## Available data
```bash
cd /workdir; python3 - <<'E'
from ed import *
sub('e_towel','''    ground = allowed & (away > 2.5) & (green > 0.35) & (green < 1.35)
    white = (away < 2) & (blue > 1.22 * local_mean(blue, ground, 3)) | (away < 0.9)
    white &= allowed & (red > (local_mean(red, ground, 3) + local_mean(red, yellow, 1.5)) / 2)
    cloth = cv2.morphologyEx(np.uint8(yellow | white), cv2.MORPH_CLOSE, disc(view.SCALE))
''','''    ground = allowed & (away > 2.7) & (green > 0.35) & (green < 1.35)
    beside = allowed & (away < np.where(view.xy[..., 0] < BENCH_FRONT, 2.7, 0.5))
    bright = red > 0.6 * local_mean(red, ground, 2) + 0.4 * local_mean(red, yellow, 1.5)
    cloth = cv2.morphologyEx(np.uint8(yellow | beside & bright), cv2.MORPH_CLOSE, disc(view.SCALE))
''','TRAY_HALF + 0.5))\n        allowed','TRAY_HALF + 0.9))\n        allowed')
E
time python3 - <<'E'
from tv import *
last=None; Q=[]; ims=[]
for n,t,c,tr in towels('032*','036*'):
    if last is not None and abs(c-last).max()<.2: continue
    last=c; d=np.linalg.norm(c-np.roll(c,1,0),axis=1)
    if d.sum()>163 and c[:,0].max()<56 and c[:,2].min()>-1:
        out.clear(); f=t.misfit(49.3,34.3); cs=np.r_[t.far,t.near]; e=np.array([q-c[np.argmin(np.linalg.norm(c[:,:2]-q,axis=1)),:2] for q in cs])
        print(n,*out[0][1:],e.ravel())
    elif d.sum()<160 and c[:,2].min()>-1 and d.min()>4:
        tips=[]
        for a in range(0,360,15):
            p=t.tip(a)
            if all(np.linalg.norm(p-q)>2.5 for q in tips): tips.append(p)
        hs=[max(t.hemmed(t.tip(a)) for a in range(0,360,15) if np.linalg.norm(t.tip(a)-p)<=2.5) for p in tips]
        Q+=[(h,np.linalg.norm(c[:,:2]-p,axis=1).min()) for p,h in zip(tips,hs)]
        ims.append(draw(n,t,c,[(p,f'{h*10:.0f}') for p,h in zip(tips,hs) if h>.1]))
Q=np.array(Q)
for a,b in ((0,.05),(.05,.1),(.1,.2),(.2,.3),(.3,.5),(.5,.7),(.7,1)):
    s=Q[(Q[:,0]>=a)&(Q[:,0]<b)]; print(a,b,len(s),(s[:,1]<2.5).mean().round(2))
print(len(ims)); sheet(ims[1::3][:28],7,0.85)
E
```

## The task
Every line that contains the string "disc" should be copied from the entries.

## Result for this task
    cloth = cv2.morphologyEx(np.uint8(yellow | white), cv2.MORPH_CLOSE, disc(view.SCALE))
    cloth = cv2.morphologyEx(np.uint8(yellow | beside & bright), cv2.MORPH_CLOSE, disc(view.SCALE))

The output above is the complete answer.